Modeling and analysis of a packed-bed column for the effective removal of zinc from aqueous solution using dual surface-modified biomass

In this research, ultrasonic-assisted fishtail palm Caryota urens seeds (UACUS) have been prepared for the effective removal of Zn(II) ions from aqueous solution in packed-bed column studies. The effect of various operating parameters such as bed depth, initial Zn(II) ions concentration and flow rate on breakthrough curves has been investigated. The dynamic response for the adsorption of Zn(II) ions onto UACUS was described in terms of the breakthrough curves. The results demonstrated that the maximum removal of Zn(II) ions was attained at a low flow rate, influent concentration and high bed depth. The results showed that breakthrough time and exhaustion time were increased with increase of bed height and decreased with increase of flow rate and initial Zn(II) ion concentration.
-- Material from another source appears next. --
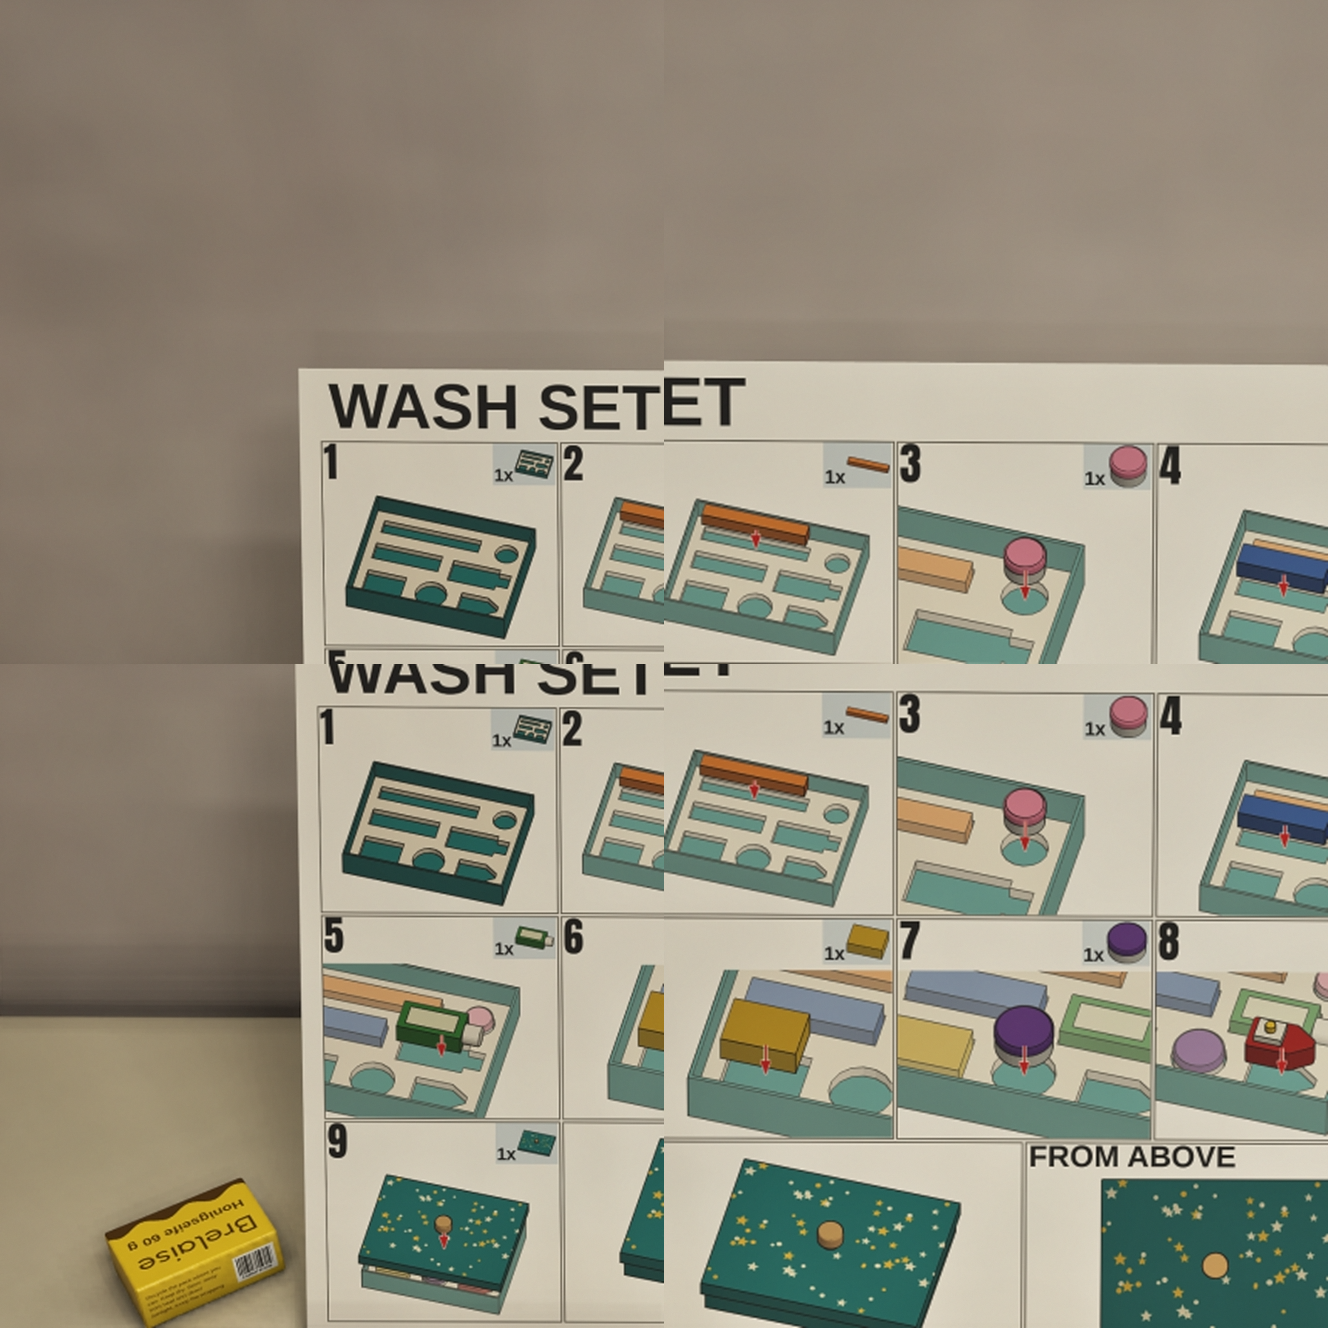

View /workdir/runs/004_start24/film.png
The experimental column data were fitted with different mathematical models, namely Adams-Bohart, Yoon-Nelson and bed depth service time (BDST) models. Amongst the models, the BDST model agreed well with the experimental data. The adsorbent was characterized by Fourier Transform Infrared Spectroscopy (FTIR), Environmental Scanning Electron Microscopy (ESEM), Energy Dispersive X-Ray Spectroscopy (EDX), and Thermogravimetric Analysis (TGA). The experimental results concluded that the prepared UACUS can be utilized as a potential and low-cost adsorbent for the removal of Zn(II) ions from the contaminated liquid.